というわけで、4月9日に『真・バルバロッサ作戦』から続けて『凍結戦線』をプレイしました。
このゲーム、なにがいいかといえば、とにかくタイトルが素晴らしいです。凍結と戦線、なんだかかっこいい言葉がふたつ並んでますし、英語タイトルの "FROZEN FRONT" はきちんと韻を踏んでいます。欧米のゲームもふくめてこれ以上に趣のあるタイトルはないでしょう。
テーマも渋く、41年のソ連軍による冬季反攻からつながるデミヤンスク攻防戦を扱っています。ソ連の攻撃に対してヒトラーは死守を命令、包囲下におかれるも空輸による補給で耐えしのぎ、反撃で救出が成功して、結果として戦線の崩壊をも防いだという戦いです。もっとも、これがなまじうまくいってしまったせいで翌年のスターリングラードの顛末になるわけでして、まさに禍福はあざなえる縄のごとし。
タイトルとテーマがゲーマーを惹きつけてやまないのか、タクテクスの付録ゲームでありながら、プレイされたり語られる機会の多いゲームですが、評価は高くありません。
曰く、デミヤンスクにならない。
実際にそうなのか、自分で体験するためにドイツ軍を担当してプレイしてみたのですが、たしかにその通りでした。
ドイツ軍の防衛線が頑強で突破が生じないため、そもそもデミヤンスクで包囲されるという事態になりません。ドイツ軍は終始劣勢ではありますが、秩序を保ちつつ後退し、ソ連軍につけいる隙をみせません。なんとかデミヤンスクっぽくするための改善案がいくつかプレイヤーから提示されていますが、うまくいっていないようです。
ルールはオーバーランや突破・予備など、東部戦線ものとしてはいたってオーソドックスにまとめられています。
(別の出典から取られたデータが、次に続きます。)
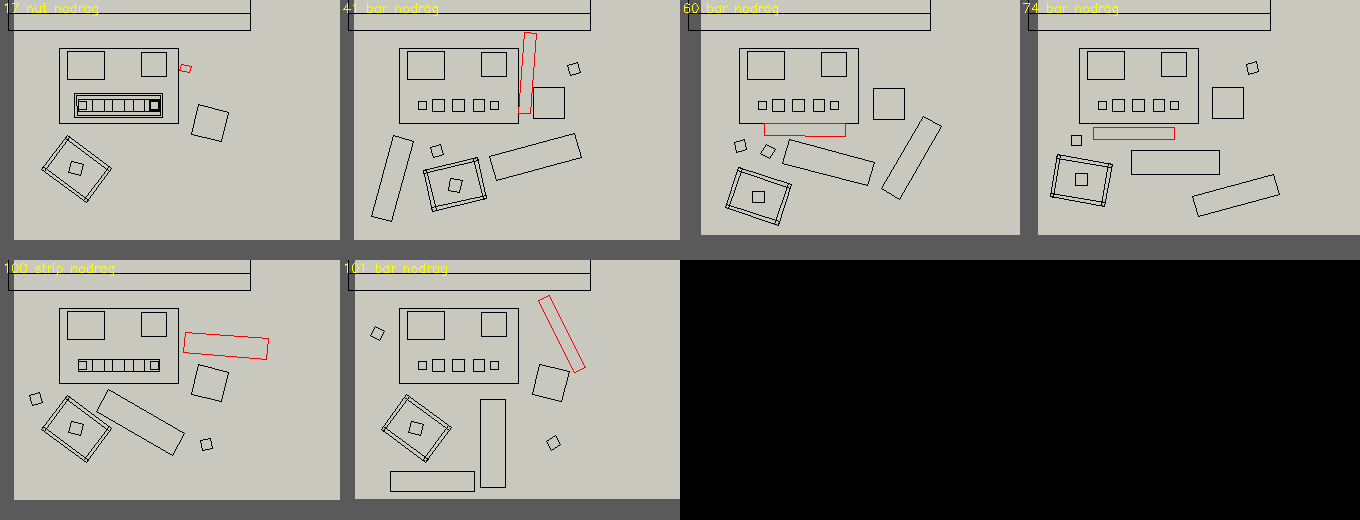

しかし、個人的にはそうしたルールを採用したこと自体、ゲームの展開を史実に沿わせることについてデザイナーの興味のうすさを表しているように思います。デミヤンスクの展開はたしかに手に汗握るものですが、そうした特殊な状況を再現するための特別な仕掛けはありません。
戦闘序列はドイツの図書館で当時の軍事資料のマイクロフィルムをチェックしてリサーチしたものだそうですが、「汎用性の高いシステムへ綿密にリサーチした戦闘序列をのせてみた。史実のような展開にはならないそうだが、それは知らん」というのが、デザイナーの立ち位置のような気がします。せっかく盛り上がる題材を扱っているのだから、そうなるような展開をみせてほしいというプレイヤーの要求もわからないではないですが、別にそうならなくてもいいと思う自分からすれば、改善案はどれも徒労に見えます。
派手な史実の展開を忘れれば、地味ながら雰囲気のあるゲームといえます。機会があれば、プレイしてみるのもよろしいかと。